Comments about this page

  • Hi Chippy!  With all your collections, no wonder we ran out of spares!  You are quite right about the ‘superfinishing’ of H3 pump rams. Up until the mid ’60s the rams were all made of ‘nitralloy’ nitrided steel that provided a hard surface.  This was ‘superfinished’, as you described, to a polished finish equivalent to 4 micro-inches or better. The downside was that the material was expensive and the rams pitted due to corrosion, particularly when not in regular use.  In the mid ’60s we turned to chrome-plated rams.  The base material was EN8 which was much more economical.  The outside diameter had a .010″ thick coating of nickel (impervious to water corrosion) over its length and then the ‘business end’ about 10″ that worked in water was coated with a .005″ thick hard engineering chrome, the whole length then ground to size.  All H3 pump rams were made like this up until the ’70s.  The downside was that after time the rams appeared to wear more quickly than the nitralloy versions.  Post ’70s the ‘business end’ of the ram surface was coated with ’Colmonoy 6′ (trade name). This was a stellite-type surface about .012″ thick and as far as I am aware has not been changed since. 

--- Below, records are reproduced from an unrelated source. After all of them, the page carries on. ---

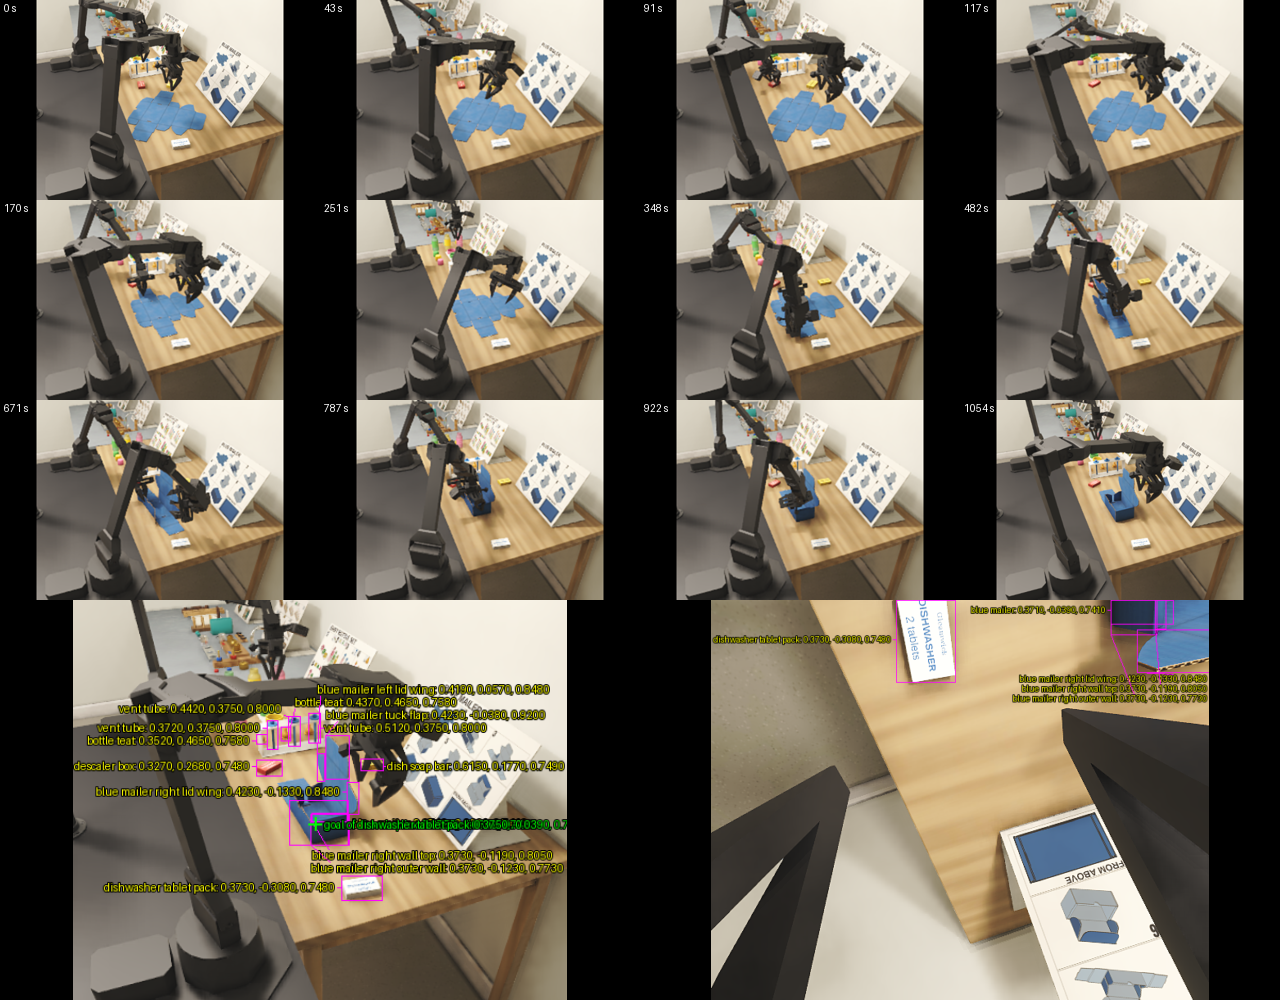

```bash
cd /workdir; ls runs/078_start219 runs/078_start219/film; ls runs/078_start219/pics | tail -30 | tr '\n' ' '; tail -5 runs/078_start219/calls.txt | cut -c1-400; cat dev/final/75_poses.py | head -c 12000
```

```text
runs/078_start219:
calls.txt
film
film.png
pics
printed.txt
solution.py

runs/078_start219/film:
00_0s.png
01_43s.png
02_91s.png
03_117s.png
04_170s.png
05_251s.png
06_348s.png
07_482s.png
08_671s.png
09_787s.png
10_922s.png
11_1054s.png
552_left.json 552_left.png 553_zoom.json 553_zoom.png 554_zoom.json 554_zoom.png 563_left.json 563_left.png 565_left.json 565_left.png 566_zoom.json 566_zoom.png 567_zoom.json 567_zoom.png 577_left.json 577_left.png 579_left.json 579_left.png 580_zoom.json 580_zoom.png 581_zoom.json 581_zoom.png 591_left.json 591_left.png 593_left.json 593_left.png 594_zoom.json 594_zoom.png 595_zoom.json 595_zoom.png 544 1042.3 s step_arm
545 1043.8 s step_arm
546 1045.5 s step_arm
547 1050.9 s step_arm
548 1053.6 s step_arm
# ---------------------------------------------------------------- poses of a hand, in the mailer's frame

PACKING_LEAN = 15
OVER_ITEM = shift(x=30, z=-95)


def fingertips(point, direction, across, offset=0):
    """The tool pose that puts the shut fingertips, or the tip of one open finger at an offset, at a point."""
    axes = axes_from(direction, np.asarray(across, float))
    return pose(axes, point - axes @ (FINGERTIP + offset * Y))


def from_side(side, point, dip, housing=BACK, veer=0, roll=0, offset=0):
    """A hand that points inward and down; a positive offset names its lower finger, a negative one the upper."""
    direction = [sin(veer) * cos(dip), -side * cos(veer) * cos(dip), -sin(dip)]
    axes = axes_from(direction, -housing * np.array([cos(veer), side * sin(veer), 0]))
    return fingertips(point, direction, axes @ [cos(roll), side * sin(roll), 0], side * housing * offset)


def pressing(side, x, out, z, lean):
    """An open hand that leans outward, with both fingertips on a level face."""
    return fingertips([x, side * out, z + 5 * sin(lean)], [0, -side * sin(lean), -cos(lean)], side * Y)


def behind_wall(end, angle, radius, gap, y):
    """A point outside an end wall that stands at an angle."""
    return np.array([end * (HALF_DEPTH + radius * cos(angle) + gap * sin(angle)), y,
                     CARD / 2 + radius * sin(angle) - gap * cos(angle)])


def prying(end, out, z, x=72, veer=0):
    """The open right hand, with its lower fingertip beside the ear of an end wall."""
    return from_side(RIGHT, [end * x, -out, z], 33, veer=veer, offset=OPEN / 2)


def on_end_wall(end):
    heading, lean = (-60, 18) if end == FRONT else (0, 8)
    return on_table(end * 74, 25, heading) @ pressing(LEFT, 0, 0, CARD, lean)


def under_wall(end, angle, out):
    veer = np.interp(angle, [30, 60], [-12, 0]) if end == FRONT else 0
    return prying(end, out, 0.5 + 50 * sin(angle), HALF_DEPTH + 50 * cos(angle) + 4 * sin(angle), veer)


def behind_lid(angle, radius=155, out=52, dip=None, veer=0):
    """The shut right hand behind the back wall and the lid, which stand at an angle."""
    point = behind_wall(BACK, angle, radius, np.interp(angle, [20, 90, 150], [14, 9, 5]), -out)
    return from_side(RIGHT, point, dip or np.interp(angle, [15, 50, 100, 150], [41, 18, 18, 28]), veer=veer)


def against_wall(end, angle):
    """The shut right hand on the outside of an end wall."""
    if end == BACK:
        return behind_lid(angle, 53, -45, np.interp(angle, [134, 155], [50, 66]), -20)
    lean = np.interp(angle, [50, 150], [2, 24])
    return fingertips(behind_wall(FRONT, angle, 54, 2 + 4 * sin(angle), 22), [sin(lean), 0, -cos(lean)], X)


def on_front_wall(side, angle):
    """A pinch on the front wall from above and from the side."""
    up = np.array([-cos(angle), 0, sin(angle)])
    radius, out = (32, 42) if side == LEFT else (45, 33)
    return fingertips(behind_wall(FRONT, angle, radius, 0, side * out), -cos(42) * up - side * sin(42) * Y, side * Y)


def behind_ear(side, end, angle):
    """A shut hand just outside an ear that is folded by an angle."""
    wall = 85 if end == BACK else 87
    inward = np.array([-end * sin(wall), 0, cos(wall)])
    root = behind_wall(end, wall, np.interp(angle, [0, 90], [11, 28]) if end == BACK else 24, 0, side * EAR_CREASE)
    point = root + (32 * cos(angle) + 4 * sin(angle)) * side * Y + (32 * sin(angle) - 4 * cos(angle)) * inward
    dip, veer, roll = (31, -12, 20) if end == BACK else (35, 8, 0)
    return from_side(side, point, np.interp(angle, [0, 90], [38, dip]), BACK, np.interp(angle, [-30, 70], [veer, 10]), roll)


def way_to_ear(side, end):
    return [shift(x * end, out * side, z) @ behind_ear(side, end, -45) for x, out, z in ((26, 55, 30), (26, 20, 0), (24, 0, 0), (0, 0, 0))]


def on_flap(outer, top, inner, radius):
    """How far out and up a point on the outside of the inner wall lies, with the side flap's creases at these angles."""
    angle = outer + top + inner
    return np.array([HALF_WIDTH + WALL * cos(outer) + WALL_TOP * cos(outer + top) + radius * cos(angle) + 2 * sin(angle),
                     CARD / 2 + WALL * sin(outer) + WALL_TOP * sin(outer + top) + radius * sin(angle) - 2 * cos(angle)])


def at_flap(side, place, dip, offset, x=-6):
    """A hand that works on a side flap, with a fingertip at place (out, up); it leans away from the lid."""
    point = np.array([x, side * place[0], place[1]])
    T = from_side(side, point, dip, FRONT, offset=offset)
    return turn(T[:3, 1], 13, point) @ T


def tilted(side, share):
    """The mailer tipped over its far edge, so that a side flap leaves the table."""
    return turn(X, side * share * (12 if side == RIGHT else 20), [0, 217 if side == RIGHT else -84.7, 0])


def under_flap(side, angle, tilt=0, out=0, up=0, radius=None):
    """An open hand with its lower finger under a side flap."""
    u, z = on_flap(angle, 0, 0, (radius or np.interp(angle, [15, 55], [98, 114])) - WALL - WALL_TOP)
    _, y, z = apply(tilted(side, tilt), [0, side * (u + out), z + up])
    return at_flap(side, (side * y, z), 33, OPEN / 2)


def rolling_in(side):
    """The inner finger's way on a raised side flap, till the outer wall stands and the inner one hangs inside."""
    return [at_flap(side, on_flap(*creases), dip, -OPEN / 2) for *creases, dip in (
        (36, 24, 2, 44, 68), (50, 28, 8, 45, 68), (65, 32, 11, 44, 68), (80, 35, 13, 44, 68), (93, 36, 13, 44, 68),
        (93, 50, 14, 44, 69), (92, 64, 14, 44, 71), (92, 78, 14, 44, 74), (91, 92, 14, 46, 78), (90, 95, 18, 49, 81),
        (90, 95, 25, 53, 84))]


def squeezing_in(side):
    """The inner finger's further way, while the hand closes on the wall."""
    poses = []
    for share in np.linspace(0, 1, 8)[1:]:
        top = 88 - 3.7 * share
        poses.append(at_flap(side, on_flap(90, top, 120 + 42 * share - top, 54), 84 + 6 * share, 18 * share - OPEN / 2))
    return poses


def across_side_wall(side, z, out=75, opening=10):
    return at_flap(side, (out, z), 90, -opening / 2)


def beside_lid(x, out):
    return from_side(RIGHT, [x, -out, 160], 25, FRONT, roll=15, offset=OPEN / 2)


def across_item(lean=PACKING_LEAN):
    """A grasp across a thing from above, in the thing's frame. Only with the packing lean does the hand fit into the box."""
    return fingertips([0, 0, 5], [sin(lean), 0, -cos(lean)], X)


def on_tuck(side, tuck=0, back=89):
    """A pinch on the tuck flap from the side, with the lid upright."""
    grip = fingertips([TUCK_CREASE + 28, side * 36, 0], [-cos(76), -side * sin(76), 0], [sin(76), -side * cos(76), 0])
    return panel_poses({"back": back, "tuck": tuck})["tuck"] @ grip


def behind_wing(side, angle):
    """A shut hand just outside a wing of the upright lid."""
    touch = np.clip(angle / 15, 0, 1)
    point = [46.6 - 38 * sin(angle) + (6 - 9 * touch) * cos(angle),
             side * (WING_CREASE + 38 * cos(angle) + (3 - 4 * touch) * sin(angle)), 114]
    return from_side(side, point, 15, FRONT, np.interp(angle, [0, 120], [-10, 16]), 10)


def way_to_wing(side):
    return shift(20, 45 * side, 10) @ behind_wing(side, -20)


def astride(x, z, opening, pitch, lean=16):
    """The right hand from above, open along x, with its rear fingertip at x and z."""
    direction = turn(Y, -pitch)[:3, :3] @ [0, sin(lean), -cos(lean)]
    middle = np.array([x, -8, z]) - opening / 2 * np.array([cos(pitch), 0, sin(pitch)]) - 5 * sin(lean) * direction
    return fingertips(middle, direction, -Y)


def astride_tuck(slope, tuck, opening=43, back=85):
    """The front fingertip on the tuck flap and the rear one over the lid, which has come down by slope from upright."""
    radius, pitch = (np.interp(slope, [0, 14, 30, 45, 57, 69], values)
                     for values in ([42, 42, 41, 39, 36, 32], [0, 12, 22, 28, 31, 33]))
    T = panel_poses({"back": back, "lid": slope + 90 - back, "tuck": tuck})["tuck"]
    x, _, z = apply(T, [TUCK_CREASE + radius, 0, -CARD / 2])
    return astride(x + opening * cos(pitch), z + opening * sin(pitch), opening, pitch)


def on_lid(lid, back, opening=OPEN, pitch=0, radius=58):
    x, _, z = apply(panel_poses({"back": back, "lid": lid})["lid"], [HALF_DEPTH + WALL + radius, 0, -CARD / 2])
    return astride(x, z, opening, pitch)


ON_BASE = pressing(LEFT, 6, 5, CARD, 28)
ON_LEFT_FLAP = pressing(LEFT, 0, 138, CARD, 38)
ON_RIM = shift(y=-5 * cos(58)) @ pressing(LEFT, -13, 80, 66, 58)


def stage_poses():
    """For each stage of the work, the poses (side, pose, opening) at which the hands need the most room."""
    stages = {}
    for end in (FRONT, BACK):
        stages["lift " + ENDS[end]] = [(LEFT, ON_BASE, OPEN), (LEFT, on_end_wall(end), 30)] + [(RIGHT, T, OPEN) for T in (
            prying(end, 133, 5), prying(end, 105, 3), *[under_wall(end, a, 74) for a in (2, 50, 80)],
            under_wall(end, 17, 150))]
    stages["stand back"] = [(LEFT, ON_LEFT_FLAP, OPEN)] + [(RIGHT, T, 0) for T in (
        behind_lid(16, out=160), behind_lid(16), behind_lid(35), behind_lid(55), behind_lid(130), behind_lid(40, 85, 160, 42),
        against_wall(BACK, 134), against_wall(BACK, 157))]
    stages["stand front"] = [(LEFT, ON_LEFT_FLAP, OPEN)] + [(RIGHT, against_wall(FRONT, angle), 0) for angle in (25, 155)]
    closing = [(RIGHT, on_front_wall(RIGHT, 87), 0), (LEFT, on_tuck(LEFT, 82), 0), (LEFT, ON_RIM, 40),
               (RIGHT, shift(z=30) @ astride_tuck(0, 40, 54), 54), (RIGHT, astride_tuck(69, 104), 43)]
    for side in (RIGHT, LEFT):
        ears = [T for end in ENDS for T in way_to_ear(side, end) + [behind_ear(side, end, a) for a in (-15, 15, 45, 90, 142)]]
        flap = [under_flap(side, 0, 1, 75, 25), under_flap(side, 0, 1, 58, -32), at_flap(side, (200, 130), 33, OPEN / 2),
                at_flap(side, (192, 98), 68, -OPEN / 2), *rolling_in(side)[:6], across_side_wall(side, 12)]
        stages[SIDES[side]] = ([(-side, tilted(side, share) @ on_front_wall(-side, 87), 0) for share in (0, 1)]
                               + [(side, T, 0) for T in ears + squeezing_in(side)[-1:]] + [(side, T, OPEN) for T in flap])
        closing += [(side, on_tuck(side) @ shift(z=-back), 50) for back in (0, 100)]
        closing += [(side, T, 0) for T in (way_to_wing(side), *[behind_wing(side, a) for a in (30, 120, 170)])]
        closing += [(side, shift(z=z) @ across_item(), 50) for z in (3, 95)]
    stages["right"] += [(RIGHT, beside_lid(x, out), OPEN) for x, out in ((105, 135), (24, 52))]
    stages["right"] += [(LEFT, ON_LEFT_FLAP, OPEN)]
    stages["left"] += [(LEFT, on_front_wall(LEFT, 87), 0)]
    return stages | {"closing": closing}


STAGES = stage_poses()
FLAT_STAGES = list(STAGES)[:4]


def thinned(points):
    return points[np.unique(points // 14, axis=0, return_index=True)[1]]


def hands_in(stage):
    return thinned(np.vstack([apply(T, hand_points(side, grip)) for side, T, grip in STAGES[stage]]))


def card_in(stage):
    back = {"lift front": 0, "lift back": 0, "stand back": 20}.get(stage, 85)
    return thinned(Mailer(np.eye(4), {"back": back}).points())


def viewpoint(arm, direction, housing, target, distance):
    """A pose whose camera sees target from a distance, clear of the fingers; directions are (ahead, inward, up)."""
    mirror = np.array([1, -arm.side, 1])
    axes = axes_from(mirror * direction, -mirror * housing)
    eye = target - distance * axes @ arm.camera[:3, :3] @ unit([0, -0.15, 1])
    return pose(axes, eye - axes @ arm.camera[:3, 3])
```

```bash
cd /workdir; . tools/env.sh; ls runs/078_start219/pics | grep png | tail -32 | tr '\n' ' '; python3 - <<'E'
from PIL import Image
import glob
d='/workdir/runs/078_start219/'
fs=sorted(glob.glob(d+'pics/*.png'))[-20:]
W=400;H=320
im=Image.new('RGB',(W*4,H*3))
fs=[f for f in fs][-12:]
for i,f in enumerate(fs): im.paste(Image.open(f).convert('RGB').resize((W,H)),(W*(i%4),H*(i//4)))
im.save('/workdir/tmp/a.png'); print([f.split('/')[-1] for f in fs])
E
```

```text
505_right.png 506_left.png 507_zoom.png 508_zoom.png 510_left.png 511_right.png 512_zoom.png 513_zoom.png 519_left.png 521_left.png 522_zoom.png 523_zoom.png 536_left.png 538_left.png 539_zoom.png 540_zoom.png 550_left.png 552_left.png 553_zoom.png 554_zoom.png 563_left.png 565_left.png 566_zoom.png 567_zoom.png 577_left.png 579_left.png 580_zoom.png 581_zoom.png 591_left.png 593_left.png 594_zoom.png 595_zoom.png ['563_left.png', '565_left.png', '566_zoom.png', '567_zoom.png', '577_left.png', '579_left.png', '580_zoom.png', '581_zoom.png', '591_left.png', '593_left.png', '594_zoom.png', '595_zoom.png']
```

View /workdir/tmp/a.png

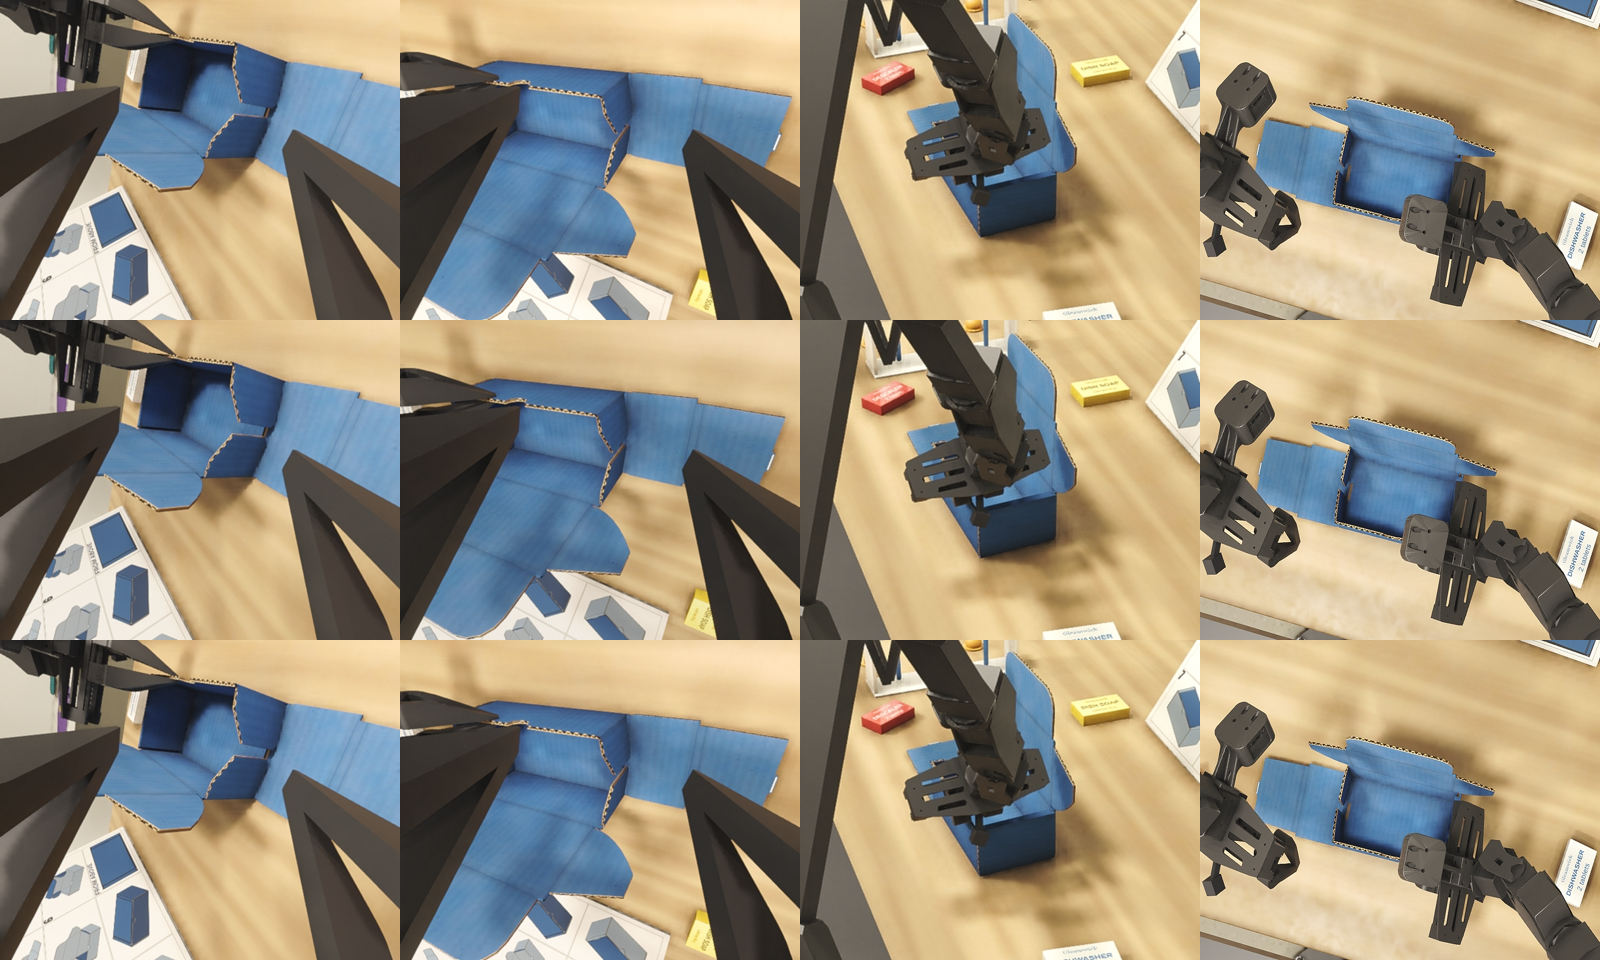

    You are correct in identifying the larger pumps L10 and H15.  During my time we never supplied any new large pumps but we did refurbish some H10 pumps. For info. for the larger pumps, the number used to refer to the stroke of the pump, the L referred to high volume low pressure; the H referred to high pressure, low volume.

    Incidentally, you have a very expensive ashtray, as the thrust pads were made from gunmetal!   John B      

    By John Bancroft (30/10/2014)
  • Hi John!  Am I right in thinking that at one time the rams for the H3 pumps were ‘super finished’ in the grinding bay next to the tool room? I can just about remember an old guy working on a machine which had sets of vibrating stones that would rub against the ram as it turned and traverse along it’s length, backwards and forwards, so producing an almost mirror-like finish. I still have a couple of those stones, I use one in the kitchen for sharpening our kitchen knives!

    I also have pair of small candle sticks that I made out of two H3 suction valves, with the candle holders being made out of brass tapered connections that we used on the Stone Plant top drainage system!

    I remember spending many hours on the ‘spares bench’ lapping in sets of suction and delivery valves, under the watchfull eyes of Billy Dowdeswell, Harold Longney and Bill Moseley, to be sent out to customers. The suction valves had to de-burred, lapped in, springs fitted and then the nuts with tab washers, so setting the valve to it’s operating length. Once that was done they all had to have a coat of preserving oil. Funny how there are some things you never forget!

    Something else I have from way back then is an ashtray that I made from an old small-end ball-socket from a much larger pump, but I don’t recall which as I didn’t see any of the bigger pumps being built. The only ones I think I can remember were L10’s and H15’s. Do those sound right to you John?  Chippy Aston.